What makes this system so unwieldy is not the level of regulation as such, but the highly legalistic way in which it is pursued. Congress mandated the creation of an alphabet soup of new Federal agencies—the EEOC, EPA, OSHA and so forth—but it was not willing to cleanly delegate to these bodies the kind of rule-making authority and enforcement power that European or Japanese state institutions enjoy. What it did instead was to turn over to the courts responsibility for monitoring and enforcing the law. Congress deliberately encouraged litigation by expanding standing (that is, who has a right to sue) to ever wider circles of parties, many of whom were only distantly affected by a particular rule. 

For example, Federal courts rewrote Title VII of the 1964 Civil Rights Act, “turning a weak law focusing primarily on intentional discrimination into a bold mandate to compensate for past discrimination.” Instead of providing a Federal bureaucracy with adequate enforcement power, “the key move of Republicans in the Senate . . . was to substantially privatize the prosecutorial function. They made private lawsuits the dominant mode of Title VII enforcement, creating an engine that would, in the years to come, produce levels of private enforcement litigation beyond their imagining.”3 Across the board, private enforcement cases grew from fewer than a hundred per year in the late 1960s to more than 22,000 by the late 1990s. Expenditures on lawyers increased six-fold during the same period.
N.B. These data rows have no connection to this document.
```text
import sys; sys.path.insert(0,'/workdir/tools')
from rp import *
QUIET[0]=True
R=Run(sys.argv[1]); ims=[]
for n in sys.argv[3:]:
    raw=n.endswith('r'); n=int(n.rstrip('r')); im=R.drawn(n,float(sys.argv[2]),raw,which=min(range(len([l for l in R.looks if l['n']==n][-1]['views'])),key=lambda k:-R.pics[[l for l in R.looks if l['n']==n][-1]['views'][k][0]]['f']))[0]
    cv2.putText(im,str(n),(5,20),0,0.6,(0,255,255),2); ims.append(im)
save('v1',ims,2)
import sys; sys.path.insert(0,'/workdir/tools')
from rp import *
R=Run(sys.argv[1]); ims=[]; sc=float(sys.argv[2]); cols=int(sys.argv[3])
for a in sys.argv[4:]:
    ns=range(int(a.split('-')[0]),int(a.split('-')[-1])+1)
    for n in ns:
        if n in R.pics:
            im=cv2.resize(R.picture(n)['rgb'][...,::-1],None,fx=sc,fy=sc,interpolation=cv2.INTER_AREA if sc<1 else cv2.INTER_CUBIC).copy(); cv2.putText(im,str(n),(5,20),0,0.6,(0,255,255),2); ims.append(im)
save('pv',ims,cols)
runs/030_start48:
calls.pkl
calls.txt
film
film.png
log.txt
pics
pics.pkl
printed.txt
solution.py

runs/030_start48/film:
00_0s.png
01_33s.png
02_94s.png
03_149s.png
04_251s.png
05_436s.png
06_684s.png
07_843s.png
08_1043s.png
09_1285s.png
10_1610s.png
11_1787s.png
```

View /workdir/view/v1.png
Not only did the direct costs of litigation soar; other, more indirect costs mounted due to the increasing slowness of the process and uncertainties as to outcomes. 
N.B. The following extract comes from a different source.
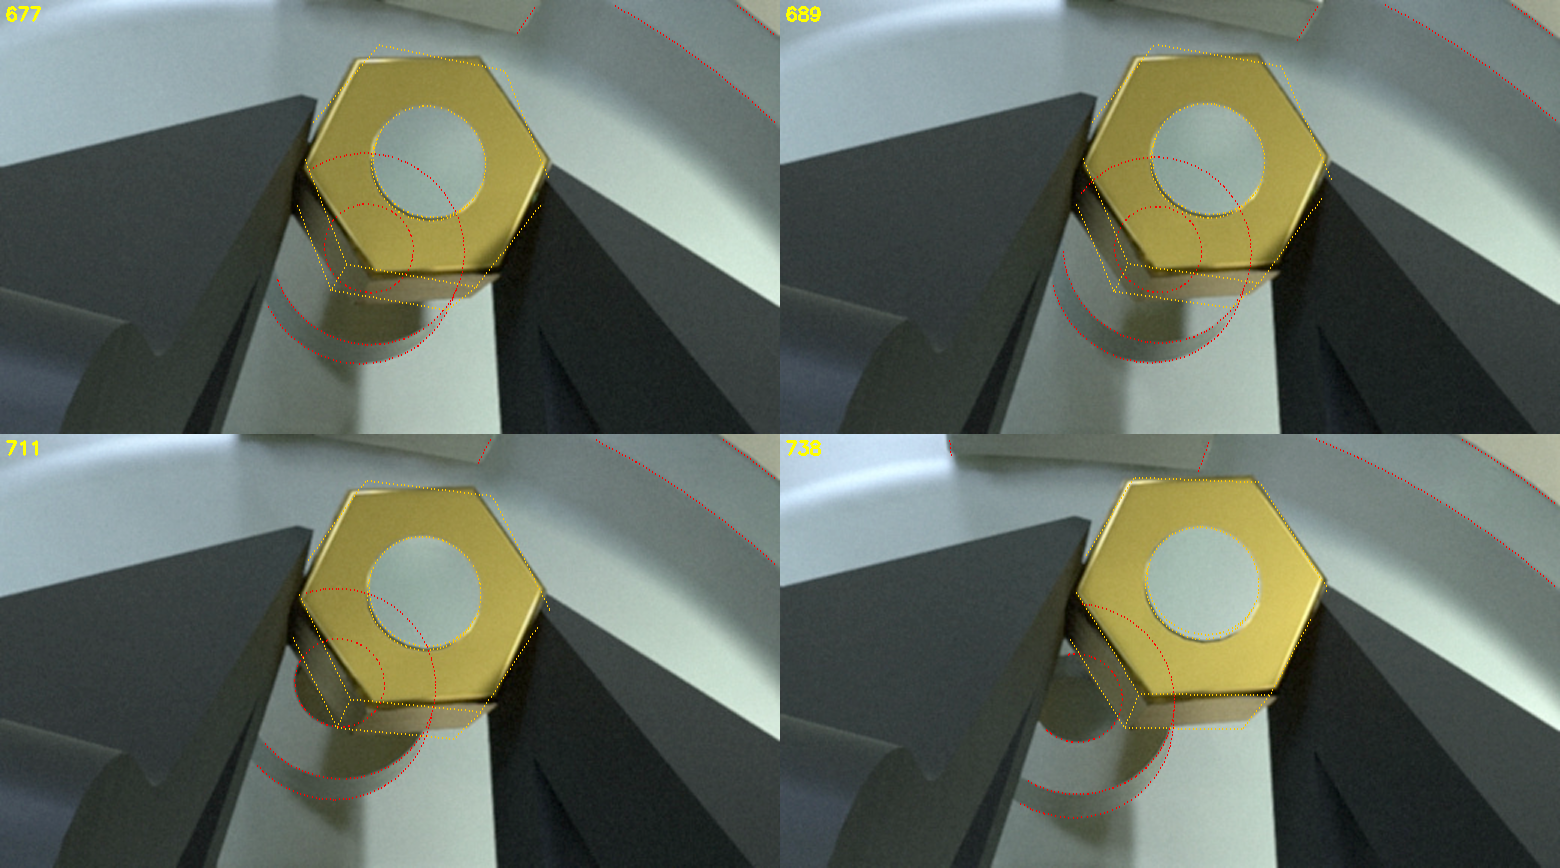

Thus, conflicts that in Sweden or Japan would be solved through quiet consultations between interested parties through the bureaucracy are fought out through formal litigation in the American court system. This has several unfortunate consequences for public administration, among them “uncertainty, procedural complexity, redundancy, lack of finality, [and] high transaction costs.” By estranging enforcement from the bureaucracy, the system also becomes far less accountable. In a European parliamentary system, a new rule or regulation promulgated by a bureaucracy is subject to scrutiny and debate, and can be changed through political action at the next election. In the United States, by contrast, policy is made piecemeal in a highly specialized and therefore non-transparent process by judges who are unelected and usually serve with lifetime tenure. In addition, if one party loses a legislative battle, it can continue the fight into the implementation stage through the courts. This is what happened in the case of the Affordable Care Act, or “Obamacare.”
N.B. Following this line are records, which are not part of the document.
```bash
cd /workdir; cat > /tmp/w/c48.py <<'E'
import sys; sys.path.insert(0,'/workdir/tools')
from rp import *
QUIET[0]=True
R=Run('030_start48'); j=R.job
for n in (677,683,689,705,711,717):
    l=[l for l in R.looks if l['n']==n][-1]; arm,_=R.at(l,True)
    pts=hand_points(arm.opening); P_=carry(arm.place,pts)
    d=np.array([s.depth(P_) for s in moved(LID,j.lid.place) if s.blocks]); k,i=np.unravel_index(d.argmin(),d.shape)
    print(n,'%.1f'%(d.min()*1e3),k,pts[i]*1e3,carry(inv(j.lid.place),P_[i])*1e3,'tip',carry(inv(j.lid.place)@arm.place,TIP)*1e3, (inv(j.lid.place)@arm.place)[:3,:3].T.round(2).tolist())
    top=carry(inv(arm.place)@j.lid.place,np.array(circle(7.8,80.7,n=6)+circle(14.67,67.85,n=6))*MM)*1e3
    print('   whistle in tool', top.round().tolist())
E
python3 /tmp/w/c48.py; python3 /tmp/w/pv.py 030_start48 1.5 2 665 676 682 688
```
 It's worth noting that while Kevin Drum tags Fukuyama as "conservative," his 30,000-foot view of a panoply of societies past and present stands outside our political spectrum -- or at least, Fukuyama affects to. He often portrays liberals and conservatives as afflicted by the same conceptual diseases, as in their addiction to the courts -- or holds out solutions not acknowledged by either party, as below:
The solution to this problem [unwieldy regulation and court-imposed mandates] is not necessarily the one advocated by many conservatives and libertarians, which is to simply eliminate regulation and close down bureaucracies. The ends government is serving, such as ensuring civil rights and environmental protection, are often important ones that private markets will not satisfy if left to their own devices. Conservatives often fail to see that it is the very distrust of government that leads the American system into a courts-based approach to regulation that is far less efficient than that found in democracies with stronger executive branches. But American progressives and liberals have been complicit in creating this system as well. They distrusted the bureaucracies that had produced segregated school systems in the South, or had been captured by big business interests, so they were happy to inject unelected judges into social policymaking when legislators proved insufficiently supportive. Everyone had his reasons, and those reasons have added up to massive dysfunction.
Some might call that false equivalence. But it seems to me that the criticism has some force. And Fukuyama remains an honest broker, tacking back and forth between celebration of democracy's strength and diagnosis of its discontents.